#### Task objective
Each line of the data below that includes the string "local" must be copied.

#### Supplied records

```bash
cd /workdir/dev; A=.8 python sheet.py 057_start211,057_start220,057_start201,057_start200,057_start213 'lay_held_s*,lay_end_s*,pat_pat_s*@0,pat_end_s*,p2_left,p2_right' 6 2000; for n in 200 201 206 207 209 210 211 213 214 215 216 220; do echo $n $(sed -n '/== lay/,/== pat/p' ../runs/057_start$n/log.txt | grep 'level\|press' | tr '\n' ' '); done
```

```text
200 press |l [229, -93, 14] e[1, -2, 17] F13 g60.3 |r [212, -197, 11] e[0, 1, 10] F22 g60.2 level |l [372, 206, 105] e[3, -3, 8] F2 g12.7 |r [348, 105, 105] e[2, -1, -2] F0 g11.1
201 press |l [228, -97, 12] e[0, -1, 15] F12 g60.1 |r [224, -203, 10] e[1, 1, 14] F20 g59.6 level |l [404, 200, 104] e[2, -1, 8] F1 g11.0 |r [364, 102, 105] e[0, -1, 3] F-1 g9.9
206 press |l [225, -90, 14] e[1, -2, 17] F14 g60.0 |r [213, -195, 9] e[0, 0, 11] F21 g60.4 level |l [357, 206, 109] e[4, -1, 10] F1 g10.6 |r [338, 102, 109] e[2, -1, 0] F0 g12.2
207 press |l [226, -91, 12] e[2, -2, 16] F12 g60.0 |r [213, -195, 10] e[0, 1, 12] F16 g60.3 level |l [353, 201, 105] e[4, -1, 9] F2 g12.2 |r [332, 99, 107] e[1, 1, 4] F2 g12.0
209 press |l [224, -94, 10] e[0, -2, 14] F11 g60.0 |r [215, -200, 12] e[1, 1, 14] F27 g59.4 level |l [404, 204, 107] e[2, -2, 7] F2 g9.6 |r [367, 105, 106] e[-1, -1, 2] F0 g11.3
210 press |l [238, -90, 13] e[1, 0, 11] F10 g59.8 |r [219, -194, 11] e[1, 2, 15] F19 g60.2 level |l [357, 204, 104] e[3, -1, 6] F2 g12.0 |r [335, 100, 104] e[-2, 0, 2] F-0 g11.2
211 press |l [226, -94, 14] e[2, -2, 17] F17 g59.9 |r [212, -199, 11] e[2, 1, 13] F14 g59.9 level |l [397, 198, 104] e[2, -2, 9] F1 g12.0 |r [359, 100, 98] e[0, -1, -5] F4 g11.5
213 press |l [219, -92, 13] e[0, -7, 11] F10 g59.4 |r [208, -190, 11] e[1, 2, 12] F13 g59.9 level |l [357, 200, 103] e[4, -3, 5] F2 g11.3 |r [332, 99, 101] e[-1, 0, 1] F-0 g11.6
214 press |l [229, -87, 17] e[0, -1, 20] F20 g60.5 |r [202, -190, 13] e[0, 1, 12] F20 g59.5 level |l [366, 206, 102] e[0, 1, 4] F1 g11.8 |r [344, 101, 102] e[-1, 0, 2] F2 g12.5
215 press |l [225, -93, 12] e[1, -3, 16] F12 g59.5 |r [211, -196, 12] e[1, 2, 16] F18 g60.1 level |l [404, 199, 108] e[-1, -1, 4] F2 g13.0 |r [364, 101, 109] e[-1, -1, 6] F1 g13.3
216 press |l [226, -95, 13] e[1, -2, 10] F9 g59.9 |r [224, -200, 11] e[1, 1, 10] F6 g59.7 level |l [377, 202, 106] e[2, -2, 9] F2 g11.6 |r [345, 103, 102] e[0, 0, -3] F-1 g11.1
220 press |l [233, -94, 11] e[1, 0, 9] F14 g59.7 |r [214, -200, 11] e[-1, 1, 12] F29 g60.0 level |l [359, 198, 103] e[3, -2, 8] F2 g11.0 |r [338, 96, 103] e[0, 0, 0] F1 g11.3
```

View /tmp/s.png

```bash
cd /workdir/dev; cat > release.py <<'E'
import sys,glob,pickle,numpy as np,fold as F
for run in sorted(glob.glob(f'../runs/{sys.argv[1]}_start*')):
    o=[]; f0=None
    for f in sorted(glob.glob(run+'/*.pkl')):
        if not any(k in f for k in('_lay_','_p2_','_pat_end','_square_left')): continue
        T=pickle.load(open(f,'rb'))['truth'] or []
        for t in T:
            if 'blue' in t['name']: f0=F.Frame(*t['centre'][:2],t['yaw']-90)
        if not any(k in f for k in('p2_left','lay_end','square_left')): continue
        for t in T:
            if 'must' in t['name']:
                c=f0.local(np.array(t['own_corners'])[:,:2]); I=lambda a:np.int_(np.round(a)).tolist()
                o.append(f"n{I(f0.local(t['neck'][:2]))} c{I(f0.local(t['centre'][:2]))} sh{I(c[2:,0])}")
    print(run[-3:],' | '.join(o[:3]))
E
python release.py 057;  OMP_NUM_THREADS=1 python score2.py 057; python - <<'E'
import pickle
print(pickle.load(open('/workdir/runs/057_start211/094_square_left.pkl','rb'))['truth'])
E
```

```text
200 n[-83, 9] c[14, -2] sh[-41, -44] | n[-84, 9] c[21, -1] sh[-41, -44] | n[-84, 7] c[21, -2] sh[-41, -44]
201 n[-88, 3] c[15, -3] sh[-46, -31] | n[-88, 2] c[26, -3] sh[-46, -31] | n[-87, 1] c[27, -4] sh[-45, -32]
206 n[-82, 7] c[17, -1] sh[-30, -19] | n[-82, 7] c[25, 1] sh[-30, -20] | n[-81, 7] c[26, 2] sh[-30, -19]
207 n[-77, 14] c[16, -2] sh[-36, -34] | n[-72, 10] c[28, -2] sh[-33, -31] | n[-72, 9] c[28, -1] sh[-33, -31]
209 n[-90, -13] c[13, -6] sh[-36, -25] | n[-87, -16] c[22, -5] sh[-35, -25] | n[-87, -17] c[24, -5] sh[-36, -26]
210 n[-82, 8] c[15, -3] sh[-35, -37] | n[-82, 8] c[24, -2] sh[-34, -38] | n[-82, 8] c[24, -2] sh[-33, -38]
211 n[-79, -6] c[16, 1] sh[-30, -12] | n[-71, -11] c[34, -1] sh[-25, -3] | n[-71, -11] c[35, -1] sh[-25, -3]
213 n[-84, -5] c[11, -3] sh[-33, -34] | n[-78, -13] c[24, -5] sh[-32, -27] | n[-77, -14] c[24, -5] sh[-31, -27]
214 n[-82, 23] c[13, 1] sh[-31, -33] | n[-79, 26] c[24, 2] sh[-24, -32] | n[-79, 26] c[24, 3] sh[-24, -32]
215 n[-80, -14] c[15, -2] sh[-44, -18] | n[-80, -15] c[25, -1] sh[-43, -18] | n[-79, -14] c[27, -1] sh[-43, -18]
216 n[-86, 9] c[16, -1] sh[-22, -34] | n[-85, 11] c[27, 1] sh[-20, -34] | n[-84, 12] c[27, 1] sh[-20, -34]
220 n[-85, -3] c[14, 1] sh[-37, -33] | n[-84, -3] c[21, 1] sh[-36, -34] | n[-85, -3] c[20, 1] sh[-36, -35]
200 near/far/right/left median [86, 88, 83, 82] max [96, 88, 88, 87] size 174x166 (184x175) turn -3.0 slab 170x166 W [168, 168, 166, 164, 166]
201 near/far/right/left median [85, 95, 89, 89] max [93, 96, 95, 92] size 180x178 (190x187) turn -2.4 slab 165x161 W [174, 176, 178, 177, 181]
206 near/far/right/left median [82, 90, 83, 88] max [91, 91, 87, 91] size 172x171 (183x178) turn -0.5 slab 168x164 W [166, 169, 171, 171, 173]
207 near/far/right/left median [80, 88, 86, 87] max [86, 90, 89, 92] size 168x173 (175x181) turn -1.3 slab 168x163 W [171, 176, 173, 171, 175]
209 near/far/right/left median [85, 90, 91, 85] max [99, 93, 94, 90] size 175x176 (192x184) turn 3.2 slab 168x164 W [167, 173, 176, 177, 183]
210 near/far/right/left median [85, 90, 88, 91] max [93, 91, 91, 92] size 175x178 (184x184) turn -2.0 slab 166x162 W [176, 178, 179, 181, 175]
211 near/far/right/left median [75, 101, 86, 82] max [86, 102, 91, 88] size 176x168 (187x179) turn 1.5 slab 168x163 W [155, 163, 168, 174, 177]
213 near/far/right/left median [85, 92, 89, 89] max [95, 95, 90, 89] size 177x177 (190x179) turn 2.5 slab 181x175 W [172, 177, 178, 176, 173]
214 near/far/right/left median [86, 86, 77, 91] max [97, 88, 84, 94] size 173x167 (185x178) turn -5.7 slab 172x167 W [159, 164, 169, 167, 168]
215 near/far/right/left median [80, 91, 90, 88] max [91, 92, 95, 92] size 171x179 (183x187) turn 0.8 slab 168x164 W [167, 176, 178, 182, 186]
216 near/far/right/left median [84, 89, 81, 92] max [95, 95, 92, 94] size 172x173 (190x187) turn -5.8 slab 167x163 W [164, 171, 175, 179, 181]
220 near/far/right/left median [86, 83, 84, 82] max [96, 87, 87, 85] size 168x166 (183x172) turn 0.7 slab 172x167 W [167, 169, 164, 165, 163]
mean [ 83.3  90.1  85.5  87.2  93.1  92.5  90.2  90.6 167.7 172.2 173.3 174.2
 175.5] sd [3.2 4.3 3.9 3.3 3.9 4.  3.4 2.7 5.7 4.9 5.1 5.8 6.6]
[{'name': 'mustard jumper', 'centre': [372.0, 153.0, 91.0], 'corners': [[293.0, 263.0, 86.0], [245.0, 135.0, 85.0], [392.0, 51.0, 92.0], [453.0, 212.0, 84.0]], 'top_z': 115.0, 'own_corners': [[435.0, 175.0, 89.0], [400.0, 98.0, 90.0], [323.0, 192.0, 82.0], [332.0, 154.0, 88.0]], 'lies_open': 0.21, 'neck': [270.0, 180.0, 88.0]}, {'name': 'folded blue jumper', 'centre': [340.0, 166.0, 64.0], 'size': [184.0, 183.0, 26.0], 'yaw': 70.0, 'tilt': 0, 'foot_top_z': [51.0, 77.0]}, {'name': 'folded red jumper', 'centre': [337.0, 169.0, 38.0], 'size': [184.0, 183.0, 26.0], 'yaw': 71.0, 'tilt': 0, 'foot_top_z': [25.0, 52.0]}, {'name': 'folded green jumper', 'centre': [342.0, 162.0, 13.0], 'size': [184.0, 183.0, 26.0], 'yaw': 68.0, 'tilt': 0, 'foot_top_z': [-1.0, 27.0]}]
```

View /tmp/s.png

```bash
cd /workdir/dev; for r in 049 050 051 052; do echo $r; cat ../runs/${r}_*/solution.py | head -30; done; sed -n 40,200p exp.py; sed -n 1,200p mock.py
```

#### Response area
                c=f0.local(np.array(t['own_corners'])[:,:2]); I=lambda a:np.int_(np.round(a)).tolist()
                o.append(f"n{I(f0.local(t['neck'][:2]))} c{I(f0.local(t['centre'][:2]))} sh{I(c[2:,0])}")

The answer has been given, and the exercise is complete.